EU=ヨーロッパ連合のヨーロッパ議会は、人権擁護に貢献した人に贈る「サハロフ賞」のことしの受賞者に、中国の少数民族 ウイグル族の権利擁護を訴え、現在中国国内で服役しているイリハム・トフティ氏を選んだと発表しました。
「サハロフ賞」はノーベル賞を受賞した旧ソビエトの物理学者のアンドレイ・サハロフ氏にちなんで、ヨーロッパ議会が人権擁護に貢献した個人や団体に毎年贈っているものです。
ヨーロッパ議会のサッソーリ議長は24日、ことしの受賞者に中国の少数民族、ウイグル族の研究者 イリハム・トフティ氏を選んだと発表しました。
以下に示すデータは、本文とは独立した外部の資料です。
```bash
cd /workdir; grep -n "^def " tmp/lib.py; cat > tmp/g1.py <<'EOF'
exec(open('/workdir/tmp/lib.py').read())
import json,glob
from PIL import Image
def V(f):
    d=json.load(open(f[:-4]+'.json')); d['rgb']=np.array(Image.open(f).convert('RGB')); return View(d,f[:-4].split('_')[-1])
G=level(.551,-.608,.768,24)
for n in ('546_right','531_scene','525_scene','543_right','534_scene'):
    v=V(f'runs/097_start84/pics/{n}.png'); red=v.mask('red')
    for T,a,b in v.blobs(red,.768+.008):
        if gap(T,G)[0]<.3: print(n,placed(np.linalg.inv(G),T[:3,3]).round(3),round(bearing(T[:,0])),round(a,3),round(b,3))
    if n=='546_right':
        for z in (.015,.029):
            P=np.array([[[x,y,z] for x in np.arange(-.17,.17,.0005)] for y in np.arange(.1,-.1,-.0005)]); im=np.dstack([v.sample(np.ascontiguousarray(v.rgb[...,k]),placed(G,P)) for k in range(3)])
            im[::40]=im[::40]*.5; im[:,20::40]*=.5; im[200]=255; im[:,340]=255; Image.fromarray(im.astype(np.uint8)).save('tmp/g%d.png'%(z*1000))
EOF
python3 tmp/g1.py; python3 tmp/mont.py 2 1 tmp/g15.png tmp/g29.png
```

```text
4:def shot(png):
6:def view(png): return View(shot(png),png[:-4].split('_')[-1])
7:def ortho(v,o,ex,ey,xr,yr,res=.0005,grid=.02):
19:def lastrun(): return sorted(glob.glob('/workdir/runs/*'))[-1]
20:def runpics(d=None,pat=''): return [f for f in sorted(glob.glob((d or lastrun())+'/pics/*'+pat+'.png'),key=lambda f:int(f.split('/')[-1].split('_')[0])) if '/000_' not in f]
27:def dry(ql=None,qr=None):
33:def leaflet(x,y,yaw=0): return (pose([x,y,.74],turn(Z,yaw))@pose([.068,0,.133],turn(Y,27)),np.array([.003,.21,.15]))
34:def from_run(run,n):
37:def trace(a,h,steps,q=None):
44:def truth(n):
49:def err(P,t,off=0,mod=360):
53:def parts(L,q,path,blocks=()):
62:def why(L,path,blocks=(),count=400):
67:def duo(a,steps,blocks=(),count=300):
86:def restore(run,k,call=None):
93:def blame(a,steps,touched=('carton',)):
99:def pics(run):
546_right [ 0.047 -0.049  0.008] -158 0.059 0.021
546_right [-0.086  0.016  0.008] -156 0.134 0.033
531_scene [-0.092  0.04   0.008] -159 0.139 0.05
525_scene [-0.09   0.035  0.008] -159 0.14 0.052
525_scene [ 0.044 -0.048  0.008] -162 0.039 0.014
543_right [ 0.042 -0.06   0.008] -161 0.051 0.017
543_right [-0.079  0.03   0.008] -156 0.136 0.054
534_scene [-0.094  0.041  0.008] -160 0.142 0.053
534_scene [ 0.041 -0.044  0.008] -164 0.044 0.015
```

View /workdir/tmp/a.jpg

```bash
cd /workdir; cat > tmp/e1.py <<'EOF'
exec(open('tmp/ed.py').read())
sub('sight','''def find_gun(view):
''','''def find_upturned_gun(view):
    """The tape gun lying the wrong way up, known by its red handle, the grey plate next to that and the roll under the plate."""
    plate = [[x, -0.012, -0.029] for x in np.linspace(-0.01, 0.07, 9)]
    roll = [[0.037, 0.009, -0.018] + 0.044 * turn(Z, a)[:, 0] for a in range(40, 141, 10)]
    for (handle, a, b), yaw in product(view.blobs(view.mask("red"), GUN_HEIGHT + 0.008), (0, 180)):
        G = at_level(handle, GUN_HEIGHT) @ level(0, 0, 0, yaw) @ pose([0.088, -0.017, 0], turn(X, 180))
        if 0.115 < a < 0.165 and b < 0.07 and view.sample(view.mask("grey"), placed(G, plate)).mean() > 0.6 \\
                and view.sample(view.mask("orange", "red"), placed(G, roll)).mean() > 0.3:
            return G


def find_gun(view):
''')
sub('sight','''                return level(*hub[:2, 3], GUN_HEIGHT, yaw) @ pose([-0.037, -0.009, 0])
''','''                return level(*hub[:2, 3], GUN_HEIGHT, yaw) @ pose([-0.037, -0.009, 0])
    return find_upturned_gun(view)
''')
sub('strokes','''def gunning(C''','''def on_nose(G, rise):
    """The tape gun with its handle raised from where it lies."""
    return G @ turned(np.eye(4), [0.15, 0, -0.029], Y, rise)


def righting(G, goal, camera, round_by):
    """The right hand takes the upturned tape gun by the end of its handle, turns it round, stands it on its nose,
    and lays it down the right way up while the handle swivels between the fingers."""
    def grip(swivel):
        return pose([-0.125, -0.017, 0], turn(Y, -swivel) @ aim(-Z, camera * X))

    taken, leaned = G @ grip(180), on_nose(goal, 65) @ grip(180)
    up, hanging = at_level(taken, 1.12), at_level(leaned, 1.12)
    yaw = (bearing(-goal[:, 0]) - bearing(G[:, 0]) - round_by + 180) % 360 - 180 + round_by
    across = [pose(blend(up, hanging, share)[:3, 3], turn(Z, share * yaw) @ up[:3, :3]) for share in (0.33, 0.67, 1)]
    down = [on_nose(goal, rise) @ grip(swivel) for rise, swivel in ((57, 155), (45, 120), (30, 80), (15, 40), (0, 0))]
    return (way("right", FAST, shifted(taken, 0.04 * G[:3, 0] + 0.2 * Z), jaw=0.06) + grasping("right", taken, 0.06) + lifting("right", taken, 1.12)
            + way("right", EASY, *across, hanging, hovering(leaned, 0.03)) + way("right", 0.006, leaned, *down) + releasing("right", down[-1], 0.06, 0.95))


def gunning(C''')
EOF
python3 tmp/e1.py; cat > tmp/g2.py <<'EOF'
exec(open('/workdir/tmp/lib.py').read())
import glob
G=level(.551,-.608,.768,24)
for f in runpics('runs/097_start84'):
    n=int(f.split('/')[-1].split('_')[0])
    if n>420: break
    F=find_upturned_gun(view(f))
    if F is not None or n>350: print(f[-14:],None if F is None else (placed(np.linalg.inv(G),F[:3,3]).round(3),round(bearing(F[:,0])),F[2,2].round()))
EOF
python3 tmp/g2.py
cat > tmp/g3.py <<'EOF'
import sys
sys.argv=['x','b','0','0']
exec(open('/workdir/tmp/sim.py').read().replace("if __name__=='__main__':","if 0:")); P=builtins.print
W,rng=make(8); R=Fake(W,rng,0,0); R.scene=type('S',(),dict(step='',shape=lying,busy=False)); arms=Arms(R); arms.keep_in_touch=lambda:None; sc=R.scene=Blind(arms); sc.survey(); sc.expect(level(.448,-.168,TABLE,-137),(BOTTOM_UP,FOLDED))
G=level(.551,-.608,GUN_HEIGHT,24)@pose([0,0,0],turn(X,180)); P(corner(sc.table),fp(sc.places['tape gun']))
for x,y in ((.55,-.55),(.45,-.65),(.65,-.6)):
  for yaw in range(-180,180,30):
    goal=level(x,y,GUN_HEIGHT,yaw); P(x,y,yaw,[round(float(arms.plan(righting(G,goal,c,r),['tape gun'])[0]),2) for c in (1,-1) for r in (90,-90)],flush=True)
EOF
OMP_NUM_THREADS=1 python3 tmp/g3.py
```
イリハム氏は長年にわたりウイグル族の権利擁護のほか漢族との融和や相互理解を訴え、「テロ対策」という口実でウイグル族への弾圧を強める中国政府の民族政策を厳しく批判していました。
しかし5年前に中国の治安当局に拘束されて国家の分裂を図った罪で無期懲役の判決を受け、現在、服役しています。
サッソーリ議長は「イリハム氏はウイグル族の権利擁護に人生を捧げている」と選考理由を説明したうえで、中国政府に対し、イリハム氏の釈放とウイグル族の権利の尊重を改めて求めました。
イリハム氏をめぐってはアメリカや国際的な人権団体なども釈放を求めていて、アメリカの議員らはイリハム氏をことしのノーベル平和賞の候補に推薦していました。
中国政府は強く反発か
中国政府はまだ公式のコメントを出していませんが、今月上旬、イリハム氏が受賞者の候補になったことについて中国外務省の耿爽報道官は「イリハム氏は過激な暴力やテロを支持する分裂分子であり、取り下げるよう求める」と述べ、授賞に反対する立場を示していました。
そして「いわゆる人権や自由を掲げて過激な暴力やテロを支持する分裂分子を表彰することは犯罪の容認と奨励であり、法治と人権への冒とくと愚弄である」と、強いことばでけん制しており、今回授賞が決まったことで中国政府が強く反発するのは確実と見られます。